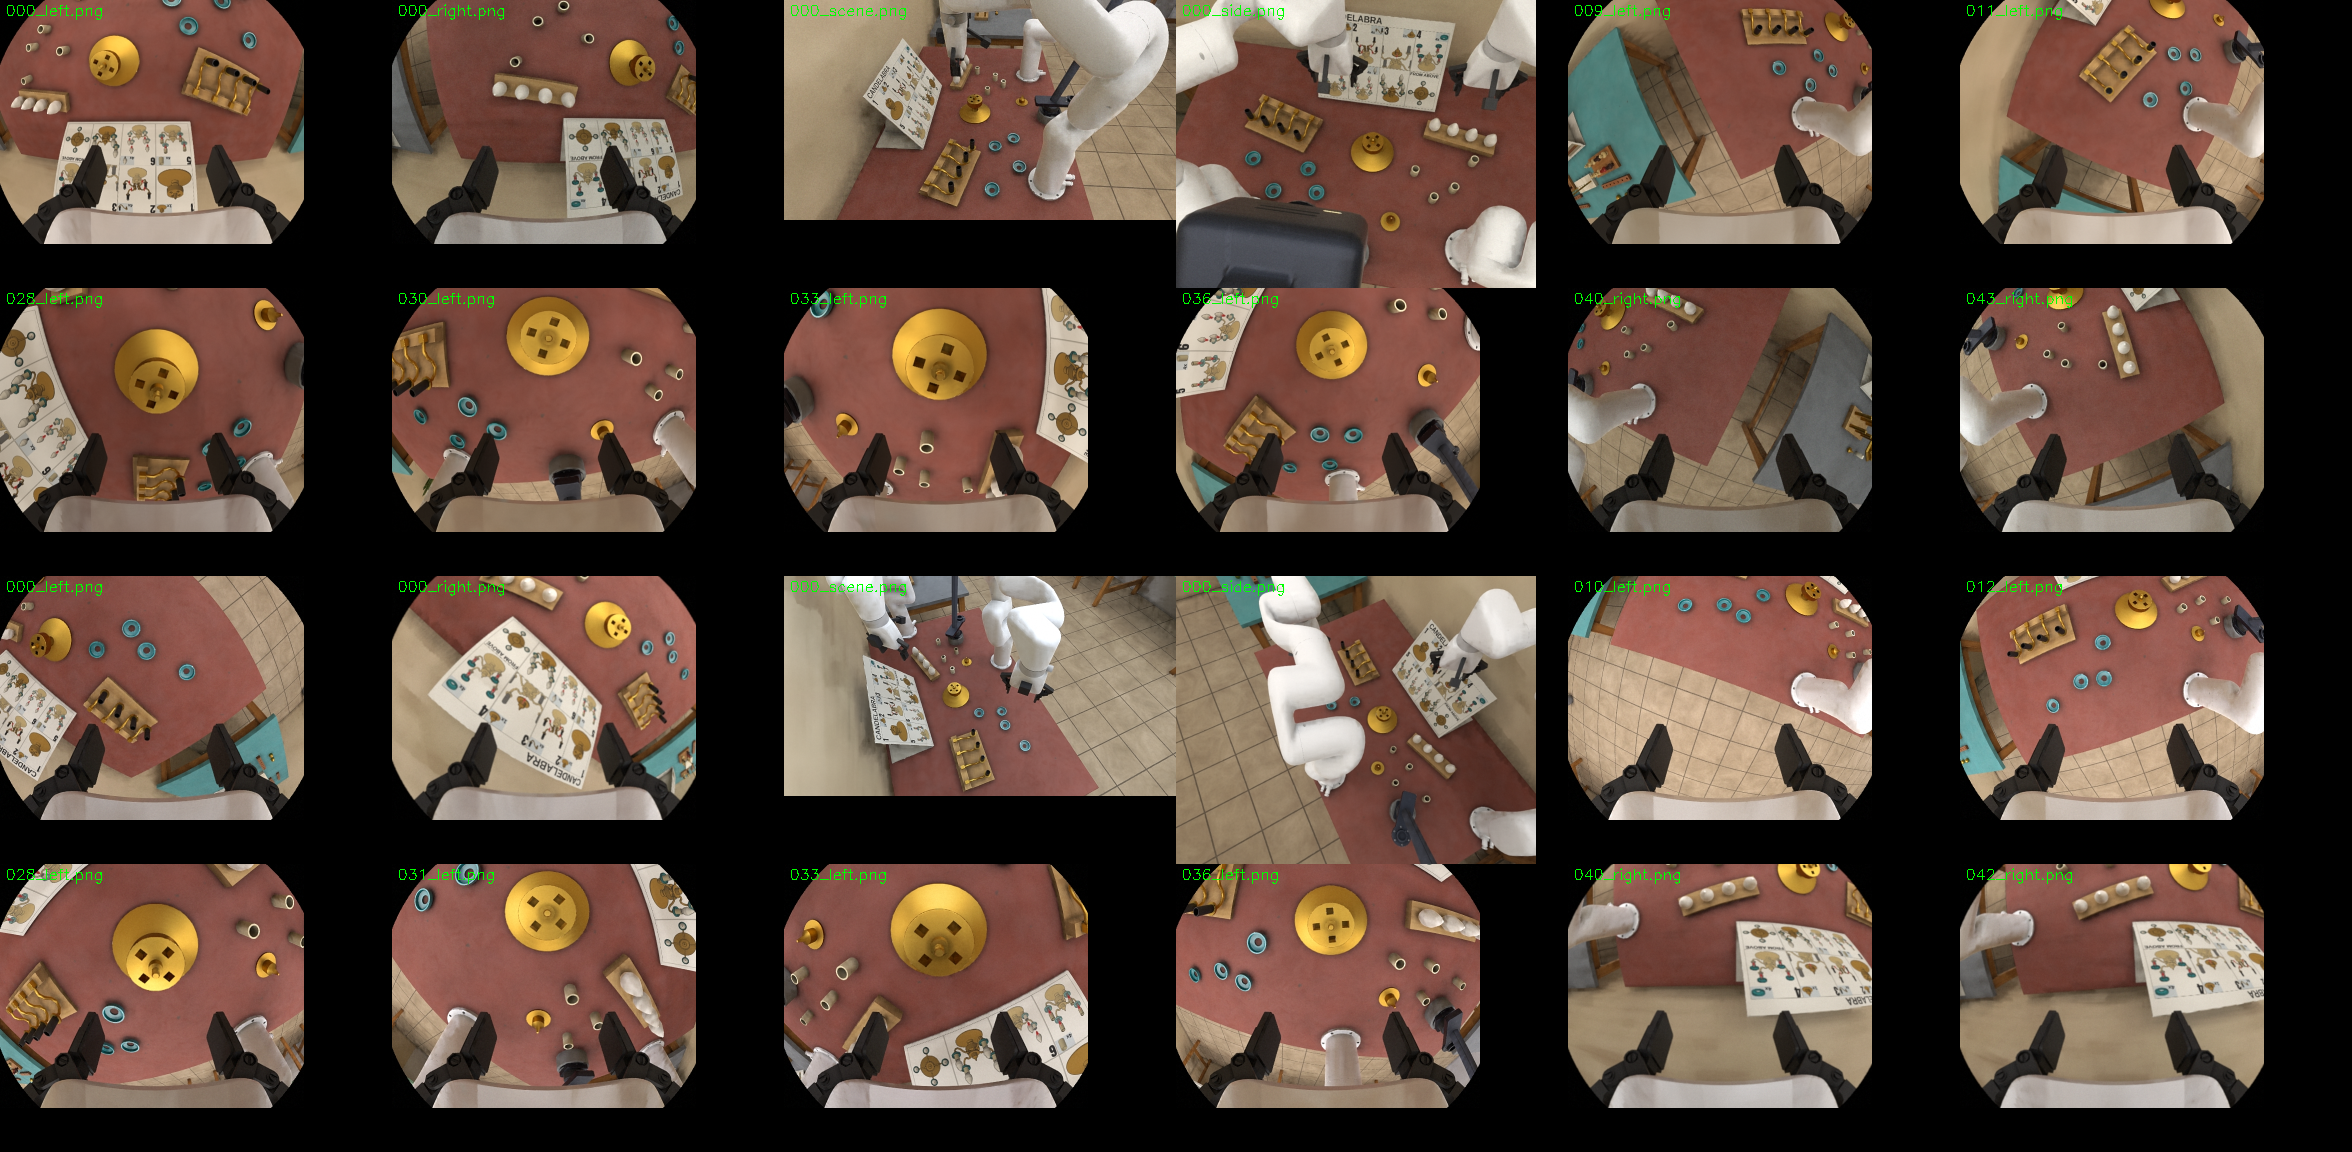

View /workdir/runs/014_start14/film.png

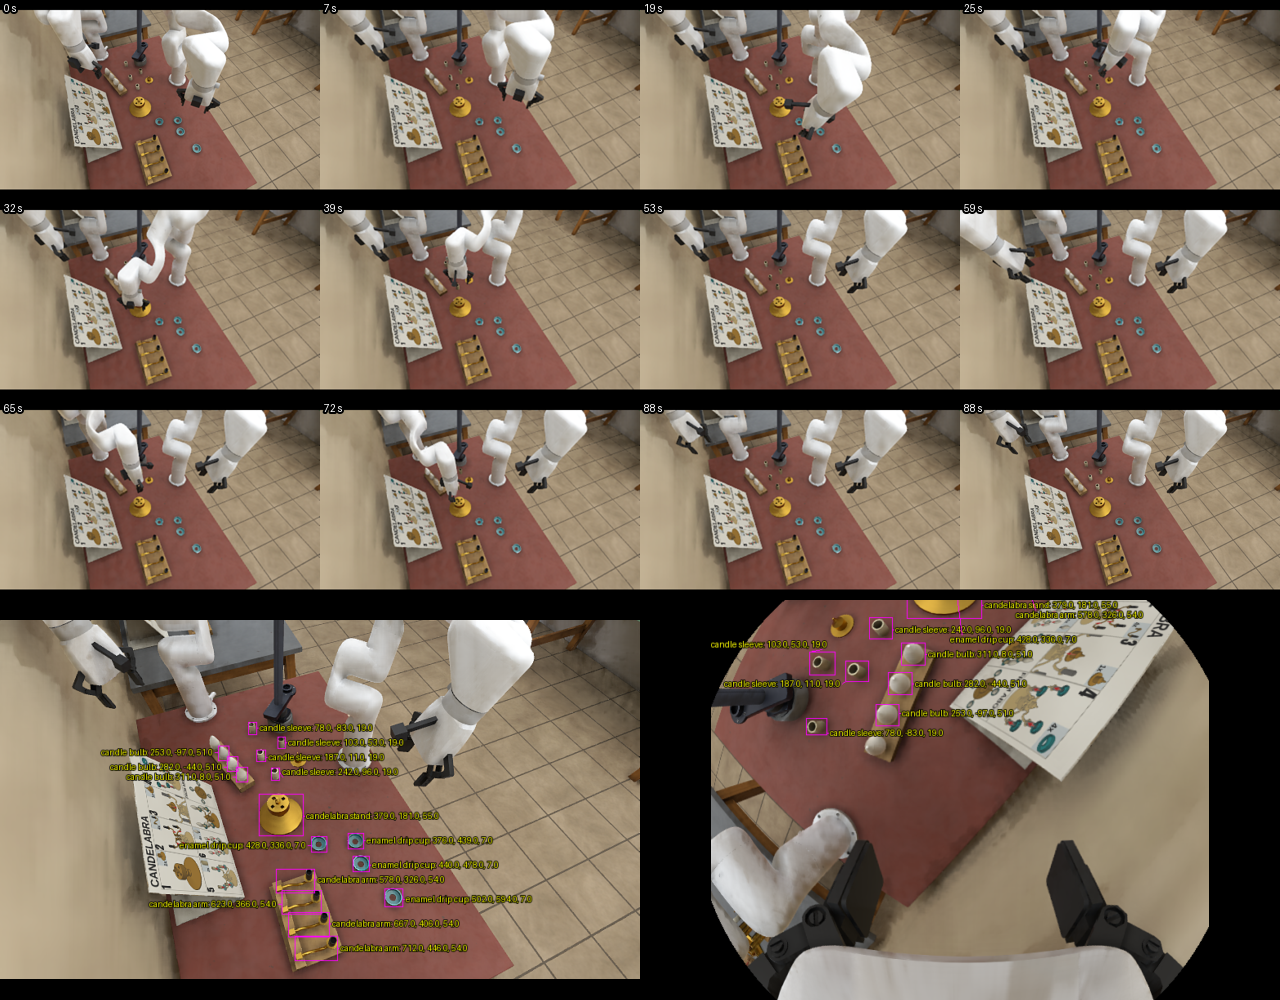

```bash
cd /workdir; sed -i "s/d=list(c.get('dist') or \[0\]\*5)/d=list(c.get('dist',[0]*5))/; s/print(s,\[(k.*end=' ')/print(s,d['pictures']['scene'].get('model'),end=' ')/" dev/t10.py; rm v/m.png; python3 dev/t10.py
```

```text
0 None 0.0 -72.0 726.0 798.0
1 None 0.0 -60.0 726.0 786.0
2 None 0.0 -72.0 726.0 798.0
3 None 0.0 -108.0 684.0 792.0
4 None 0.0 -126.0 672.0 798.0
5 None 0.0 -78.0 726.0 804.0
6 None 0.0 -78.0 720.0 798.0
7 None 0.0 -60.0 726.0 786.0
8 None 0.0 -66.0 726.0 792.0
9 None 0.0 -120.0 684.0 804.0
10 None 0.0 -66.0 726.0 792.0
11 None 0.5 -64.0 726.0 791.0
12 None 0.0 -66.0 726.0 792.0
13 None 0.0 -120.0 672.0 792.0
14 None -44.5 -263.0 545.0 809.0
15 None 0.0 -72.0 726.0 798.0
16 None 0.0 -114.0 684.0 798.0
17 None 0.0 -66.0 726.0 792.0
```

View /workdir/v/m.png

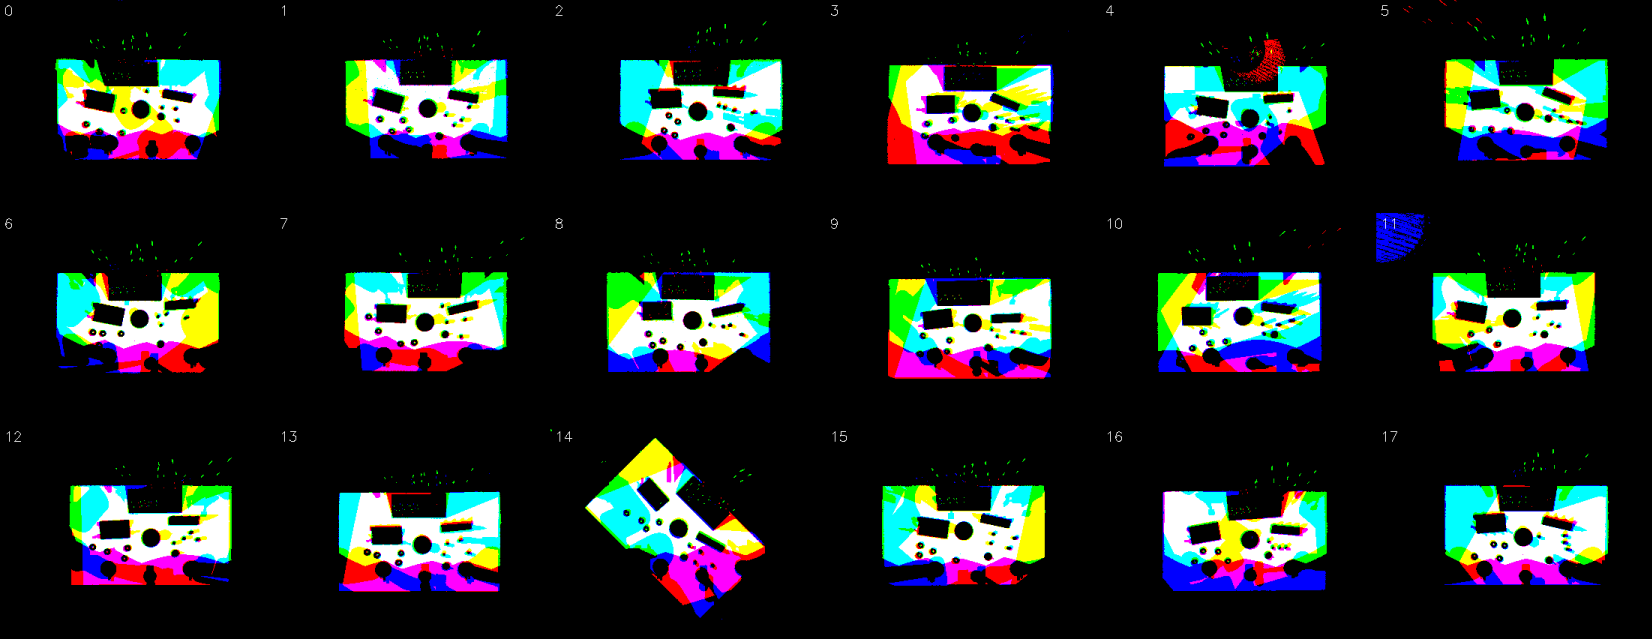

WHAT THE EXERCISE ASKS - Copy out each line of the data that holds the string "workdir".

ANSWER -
View /workdir/runs/014_start14/film.png
cd /workdir; sed -i "s/d=list(c.get('dist') or \[0\]\*5)/d=list(c.get('dist',[0]*5))/; s/print(s,\[(k.*end=' ')/print(s,d['pictures']['scene'].get('model'),end=' ')/" dev/t10.py; rm v/m.png; python3 dev/t10.py
View /workdir/v/m.png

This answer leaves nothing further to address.